[mailop] IPv6 addresses for Microsoft Office 365 hosted domains?

Bernhard Schmidt Bernhard.Schmidt at lrz.de
Tue Dec 16 10:03:54 CET 2014


Hi Frank,
> 
> Thanks for sharing your experience.  You may have been able to send
> email to Google for some days from your IPv6 host without a PTR, but
> I think that would only go on for a short time.  Have you tried
> sending to Comcast?

Note that I specifically do not suggest sending without PTR. We reject
on missing FCrDNS even in IPv4 and are pretty happy with that (with an
easy process to whitelist though).

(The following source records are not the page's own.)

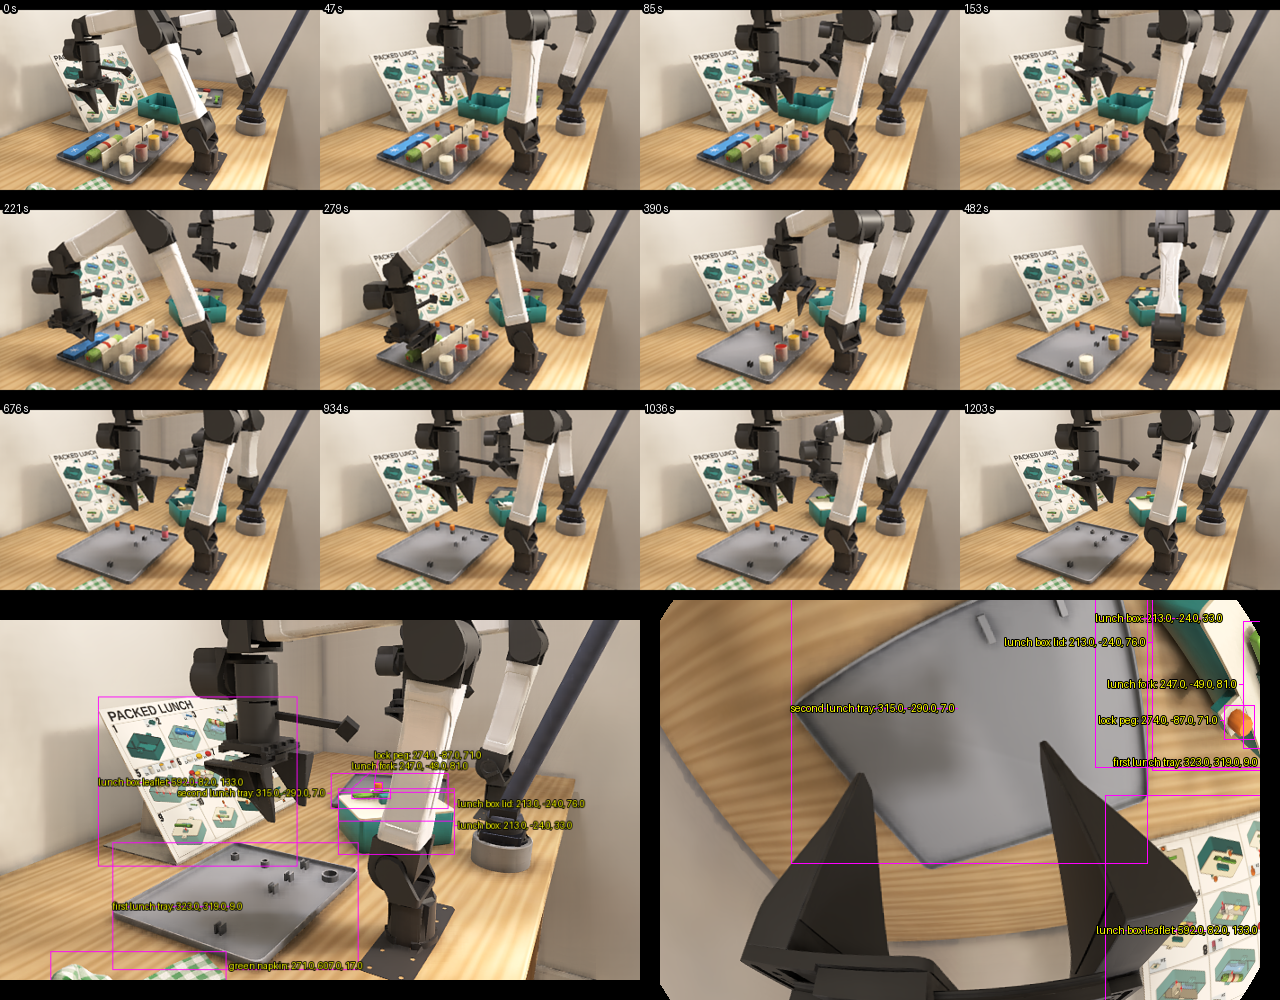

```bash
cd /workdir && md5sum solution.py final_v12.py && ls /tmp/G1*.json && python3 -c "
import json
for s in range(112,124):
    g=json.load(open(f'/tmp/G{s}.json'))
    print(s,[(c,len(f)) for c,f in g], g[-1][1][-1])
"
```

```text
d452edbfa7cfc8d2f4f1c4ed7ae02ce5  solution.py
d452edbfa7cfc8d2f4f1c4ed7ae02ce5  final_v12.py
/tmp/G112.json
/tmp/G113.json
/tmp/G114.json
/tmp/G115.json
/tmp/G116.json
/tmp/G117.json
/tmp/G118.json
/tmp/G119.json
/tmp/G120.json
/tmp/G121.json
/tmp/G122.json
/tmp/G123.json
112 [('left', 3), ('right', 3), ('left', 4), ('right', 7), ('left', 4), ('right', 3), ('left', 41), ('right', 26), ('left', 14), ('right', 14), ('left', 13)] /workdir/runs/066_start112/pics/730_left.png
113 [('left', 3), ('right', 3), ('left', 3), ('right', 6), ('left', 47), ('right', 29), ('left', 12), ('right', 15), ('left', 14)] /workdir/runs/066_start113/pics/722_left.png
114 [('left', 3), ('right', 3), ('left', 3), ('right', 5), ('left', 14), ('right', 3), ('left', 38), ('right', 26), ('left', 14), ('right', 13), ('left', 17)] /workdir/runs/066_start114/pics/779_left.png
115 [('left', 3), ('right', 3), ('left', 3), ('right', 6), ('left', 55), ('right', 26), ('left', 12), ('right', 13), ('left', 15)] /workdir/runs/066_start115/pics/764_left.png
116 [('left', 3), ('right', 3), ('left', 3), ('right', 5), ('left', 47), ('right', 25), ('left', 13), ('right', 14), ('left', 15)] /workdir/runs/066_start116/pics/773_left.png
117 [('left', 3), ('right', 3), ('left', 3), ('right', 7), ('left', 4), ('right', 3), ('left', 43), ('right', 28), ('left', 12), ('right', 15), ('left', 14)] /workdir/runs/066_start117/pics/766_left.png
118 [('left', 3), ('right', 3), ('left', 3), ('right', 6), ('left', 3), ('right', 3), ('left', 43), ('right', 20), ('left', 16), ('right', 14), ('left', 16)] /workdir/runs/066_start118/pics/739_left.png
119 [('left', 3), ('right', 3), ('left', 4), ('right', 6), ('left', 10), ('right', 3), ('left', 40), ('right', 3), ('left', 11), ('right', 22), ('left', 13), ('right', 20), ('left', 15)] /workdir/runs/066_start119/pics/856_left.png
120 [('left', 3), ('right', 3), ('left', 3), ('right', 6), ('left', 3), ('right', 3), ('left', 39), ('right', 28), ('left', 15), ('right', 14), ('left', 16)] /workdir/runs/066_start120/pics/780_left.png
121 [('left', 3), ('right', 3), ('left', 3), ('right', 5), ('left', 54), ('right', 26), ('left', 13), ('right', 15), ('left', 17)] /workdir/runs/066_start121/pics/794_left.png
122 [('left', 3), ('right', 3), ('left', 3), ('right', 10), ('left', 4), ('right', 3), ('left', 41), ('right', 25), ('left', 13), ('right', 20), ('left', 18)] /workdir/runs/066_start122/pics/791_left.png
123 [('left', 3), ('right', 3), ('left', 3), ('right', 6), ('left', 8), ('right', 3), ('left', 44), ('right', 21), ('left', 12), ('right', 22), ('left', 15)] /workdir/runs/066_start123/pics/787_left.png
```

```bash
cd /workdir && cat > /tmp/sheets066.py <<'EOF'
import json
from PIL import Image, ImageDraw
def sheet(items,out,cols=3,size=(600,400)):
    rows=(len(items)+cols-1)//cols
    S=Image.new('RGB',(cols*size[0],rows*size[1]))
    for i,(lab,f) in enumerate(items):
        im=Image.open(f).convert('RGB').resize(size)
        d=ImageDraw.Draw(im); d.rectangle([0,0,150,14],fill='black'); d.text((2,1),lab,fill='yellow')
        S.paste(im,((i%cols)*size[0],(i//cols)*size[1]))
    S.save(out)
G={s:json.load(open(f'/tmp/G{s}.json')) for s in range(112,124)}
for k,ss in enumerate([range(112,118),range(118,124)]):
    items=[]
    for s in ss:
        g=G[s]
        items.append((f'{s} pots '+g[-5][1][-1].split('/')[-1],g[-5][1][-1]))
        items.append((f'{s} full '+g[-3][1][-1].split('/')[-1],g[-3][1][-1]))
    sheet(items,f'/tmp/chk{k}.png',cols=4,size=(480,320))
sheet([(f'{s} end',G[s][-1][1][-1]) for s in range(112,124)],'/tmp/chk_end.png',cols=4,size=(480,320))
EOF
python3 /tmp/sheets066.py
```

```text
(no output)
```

But I tried it to O365 and the mail
went through nevertheless.

According to
https://www.m3aawg.org/sites/maawg/files/news/M3AAWG_Inbound_IPv6_Policy_Issues-2014-09.pdf
which Google, Microsoft and LinkedIn claim to follow you need a "PTR and
(SPF or DKIM)". And we've been preferring IPv6 outbound for 5+ years
now, without any issues. 99% of our mail does neither have DKIM nor SPF.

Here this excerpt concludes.